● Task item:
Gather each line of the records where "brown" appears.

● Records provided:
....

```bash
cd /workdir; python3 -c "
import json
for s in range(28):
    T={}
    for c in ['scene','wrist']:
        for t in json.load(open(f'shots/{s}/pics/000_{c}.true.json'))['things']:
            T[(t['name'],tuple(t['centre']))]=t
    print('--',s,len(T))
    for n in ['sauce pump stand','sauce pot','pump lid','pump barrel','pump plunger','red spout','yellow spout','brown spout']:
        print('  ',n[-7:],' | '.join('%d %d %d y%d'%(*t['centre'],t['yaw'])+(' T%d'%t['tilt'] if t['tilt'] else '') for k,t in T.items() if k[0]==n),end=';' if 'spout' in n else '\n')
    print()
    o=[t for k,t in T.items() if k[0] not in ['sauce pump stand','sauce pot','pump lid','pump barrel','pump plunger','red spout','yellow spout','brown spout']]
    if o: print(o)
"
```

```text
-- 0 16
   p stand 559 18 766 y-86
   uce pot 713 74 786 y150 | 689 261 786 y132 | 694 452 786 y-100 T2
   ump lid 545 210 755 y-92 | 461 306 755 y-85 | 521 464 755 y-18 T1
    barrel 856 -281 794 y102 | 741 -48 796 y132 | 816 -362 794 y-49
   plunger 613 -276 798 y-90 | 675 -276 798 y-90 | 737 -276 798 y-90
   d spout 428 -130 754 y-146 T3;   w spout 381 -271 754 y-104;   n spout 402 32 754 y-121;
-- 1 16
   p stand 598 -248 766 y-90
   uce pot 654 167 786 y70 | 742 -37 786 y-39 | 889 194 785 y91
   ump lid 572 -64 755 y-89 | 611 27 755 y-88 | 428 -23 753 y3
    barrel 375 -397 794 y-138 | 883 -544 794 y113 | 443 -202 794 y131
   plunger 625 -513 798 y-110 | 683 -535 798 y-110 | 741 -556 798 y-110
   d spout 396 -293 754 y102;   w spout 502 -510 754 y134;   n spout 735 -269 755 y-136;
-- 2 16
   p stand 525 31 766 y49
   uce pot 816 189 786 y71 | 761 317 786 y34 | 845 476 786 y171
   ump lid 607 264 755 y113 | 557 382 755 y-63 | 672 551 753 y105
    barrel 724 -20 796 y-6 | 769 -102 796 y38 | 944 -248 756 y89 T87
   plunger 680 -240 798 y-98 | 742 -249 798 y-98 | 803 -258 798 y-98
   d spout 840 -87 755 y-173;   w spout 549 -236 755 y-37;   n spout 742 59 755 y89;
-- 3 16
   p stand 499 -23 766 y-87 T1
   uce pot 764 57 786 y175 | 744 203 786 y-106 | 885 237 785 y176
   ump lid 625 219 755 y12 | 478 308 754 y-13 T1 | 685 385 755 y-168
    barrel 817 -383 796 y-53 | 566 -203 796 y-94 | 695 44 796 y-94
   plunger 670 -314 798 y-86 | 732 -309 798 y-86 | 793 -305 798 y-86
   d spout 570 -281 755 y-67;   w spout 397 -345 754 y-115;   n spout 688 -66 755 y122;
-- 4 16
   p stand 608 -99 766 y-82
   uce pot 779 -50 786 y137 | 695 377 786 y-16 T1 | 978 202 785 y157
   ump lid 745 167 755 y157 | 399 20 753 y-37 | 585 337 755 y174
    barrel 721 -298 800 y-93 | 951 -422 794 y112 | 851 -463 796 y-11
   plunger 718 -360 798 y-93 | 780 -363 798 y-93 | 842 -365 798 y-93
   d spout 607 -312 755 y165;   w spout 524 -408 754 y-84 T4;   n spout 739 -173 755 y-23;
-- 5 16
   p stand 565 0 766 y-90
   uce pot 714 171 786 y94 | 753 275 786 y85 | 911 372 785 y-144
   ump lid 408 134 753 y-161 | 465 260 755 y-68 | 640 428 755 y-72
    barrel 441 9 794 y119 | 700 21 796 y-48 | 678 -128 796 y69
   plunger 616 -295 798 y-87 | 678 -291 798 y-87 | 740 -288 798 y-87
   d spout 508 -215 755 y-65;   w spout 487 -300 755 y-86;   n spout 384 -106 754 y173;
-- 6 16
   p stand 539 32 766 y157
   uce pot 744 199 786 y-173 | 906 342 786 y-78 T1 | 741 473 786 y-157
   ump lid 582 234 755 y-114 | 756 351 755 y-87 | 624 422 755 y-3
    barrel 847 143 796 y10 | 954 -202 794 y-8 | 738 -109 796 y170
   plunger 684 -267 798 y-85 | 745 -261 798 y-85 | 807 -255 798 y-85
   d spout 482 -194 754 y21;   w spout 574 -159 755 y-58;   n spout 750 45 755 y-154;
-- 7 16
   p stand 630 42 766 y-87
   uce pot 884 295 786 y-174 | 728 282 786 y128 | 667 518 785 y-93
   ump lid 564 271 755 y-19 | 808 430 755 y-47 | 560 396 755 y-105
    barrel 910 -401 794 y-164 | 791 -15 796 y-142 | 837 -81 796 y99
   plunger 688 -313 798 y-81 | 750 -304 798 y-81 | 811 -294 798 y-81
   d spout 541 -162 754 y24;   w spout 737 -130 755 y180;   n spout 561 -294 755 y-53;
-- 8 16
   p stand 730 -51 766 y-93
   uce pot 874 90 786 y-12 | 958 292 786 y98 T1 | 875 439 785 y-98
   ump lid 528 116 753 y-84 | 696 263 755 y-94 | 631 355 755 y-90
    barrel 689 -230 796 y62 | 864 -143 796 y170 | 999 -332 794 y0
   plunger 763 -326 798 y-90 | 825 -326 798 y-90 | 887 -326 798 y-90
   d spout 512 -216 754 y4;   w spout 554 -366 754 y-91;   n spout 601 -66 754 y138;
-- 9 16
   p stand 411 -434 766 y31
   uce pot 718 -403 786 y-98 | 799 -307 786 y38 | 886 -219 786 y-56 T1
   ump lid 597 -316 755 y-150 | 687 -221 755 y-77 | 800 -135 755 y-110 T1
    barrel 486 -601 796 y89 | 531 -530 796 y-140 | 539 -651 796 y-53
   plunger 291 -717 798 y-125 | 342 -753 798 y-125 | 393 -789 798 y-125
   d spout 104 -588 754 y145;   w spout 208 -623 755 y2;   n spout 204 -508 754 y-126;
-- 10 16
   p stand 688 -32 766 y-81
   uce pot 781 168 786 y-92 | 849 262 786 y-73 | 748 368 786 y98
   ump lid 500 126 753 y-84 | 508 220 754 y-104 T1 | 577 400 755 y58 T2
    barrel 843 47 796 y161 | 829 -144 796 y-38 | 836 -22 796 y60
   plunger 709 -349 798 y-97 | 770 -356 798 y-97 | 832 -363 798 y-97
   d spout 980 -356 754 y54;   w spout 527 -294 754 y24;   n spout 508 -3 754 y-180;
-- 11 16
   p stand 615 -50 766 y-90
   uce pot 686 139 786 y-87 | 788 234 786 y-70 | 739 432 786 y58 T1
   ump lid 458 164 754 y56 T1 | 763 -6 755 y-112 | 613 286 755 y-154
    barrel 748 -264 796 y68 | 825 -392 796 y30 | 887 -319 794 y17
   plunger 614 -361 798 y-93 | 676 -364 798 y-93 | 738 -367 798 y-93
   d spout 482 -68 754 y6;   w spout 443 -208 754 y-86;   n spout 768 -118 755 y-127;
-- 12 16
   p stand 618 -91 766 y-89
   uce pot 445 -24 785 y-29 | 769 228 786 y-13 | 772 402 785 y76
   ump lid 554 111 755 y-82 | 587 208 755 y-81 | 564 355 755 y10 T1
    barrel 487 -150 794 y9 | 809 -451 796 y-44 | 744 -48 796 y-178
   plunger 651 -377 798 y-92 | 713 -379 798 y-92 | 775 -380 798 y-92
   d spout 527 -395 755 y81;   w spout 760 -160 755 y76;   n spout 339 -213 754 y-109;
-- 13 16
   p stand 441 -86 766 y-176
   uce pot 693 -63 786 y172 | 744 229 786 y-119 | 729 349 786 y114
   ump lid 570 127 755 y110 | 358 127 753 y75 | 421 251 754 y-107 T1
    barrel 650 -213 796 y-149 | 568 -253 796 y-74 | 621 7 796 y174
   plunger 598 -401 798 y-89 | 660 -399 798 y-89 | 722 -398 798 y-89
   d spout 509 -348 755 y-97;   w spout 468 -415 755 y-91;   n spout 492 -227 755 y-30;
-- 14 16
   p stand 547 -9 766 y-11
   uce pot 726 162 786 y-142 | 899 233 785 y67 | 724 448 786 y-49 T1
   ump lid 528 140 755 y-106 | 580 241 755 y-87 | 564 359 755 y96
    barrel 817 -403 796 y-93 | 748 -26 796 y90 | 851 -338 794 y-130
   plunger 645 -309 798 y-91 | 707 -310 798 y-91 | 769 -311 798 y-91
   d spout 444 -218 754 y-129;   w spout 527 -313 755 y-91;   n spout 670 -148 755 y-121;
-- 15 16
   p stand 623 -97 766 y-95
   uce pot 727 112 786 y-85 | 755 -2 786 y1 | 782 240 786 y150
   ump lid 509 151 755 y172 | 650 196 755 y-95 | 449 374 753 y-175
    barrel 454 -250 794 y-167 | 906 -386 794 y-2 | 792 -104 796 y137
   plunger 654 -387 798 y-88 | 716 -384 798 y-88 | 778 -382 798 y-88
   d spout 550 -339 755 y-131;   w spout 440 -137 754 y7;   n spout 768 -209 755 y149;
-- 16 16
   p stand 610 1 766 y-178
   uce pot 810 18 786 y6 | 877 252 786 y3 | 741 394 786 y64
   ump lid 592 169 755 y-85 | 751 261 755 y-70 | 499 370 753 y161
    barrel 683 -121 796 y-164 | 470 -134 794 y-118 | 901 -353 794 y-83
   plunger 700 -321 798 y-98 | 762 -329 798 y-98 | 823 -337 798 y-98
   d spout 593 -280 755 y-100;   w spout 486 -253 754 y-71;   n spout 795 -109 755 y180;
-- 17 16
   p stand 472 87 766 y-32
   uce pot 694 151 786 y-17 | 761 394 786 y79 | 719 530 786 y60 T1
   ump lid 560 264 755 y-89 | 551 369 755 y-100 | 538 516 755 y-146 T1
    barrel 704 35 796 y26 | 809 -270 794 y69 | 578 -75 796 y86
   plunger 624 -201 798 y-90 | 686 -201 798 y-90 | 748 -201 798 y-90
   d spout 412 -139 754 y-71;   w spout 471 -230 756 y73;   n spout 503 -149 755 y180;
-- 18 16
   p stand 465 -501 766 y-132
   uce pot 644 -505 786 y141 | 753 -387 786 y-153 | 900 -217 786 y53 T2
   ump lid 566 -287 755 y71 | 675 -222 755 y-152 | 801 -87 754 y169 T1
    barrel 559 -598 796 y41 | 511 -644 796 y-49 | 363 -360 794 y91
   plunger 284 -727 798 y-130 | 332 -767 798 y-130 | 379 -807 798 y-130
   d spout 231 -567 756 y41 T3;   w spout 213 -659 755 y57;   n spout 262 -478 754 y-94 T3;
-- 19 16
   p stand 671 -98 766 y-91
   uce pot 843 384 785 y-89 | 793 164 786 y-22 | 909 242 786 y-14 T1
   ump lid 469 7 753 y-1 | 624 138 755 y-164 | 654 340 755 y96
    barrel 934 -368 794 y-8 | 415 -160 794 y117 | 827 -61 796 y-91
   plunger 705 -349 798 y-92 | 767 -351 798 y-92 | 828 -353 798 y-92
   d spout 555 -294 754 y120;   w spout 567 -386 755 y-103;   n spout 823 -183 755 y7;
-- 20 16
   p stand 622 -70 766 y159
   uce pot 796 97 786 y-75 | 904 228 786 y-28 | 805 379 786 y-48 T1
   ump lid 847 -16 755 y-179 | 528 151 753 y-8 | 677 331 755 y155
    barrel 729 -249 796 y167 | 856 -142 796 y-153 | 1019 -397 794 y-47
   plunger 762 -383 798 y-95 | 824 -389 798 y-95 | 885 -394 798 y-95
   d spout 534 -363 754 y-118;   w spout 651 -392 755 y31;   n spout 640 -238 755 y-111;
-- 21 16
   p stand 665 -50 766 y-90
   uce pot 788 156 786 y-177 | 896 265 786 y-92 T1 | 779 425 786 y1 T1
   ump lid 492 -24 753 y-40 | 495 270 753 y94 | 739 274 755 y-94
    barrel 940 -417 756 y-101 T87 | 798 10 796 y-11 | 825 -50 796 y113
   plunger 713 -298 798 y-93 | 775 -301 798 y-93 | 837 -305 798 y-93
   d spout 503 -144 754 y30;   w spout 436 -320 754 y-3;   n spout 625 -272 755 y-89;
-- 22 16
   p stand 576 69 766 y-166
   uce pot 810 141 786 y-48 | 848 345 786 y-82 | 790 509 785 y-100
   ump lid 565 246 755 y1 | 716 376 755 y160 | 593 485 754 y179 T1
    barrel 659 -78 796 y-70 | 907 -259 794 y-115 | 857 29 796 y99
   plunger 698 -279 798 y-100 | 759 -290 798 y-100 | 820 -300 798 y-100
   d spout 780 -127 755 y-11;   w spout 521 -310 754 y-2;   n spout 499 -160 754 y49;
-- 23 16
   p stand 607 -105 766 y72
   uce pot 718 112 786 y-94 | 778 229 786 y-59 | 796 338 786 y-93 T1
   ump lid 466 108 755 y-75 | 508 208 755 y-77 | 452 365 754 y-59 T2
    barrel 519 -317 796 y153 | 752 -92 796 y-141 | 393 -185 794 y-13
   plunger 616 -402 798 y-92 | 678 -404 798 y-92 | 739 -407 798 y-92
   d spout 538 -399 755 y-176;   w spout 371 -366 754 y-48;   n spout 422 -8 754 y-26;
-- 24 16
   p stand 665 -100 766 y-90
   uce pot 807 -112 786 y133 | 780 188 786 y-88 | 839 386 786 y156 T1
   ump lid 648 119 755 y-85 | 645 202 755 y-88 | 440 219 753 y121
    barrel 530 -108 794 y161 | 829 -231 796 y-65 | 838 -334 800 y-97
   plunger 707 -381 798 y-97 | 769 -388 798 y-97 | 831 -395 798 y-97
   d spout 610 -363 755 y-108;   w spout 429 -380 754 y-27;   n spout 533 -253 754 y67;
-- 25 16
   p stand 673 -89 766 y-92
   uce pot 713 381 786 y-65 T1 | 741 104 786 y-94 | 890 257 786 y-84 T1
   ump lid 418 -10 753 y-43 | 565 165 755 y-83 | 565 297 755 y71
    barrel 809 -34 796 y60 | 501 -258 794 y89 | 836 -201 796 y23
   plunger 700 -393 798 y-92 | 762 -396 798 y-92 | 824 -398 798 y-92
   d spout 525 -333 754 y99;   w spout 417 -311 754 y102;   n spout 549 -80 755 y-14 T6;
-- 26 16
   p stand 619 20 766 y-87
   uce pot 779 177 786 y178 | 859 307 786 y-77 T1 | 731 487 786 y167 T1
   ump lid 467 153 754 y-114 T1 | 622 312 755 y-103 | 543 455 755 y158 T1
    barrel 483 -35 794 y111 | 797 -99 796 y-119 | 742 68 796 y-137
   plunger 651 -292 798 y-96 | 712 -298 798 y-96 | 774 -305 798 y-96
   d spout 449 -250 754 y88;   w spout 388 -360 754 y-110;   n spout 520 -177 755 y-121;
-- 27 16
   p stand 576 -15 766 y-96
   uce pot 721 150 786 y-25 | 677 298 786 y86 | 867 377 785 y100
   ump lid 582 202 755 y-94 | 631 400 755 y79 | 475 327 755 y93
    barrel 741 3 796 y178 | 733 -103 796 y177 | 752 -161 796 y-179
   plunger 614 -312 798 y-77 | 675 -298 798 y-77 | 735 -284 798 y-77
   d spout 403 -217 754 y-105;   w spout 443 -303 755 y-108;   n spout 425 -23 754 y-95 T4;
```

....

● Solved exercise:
    for n in ['sauce pump stand','sauce pot','pump lid','pump barrel','pump plunger','red spout','yellow spout','brown spout']:
    o=[t for k,t in T.items() if k[0] not in ['sauce pump stand','sauce pot','pump lid','pump barrel','pump plunger','red spout','yellow spout','brown spout']]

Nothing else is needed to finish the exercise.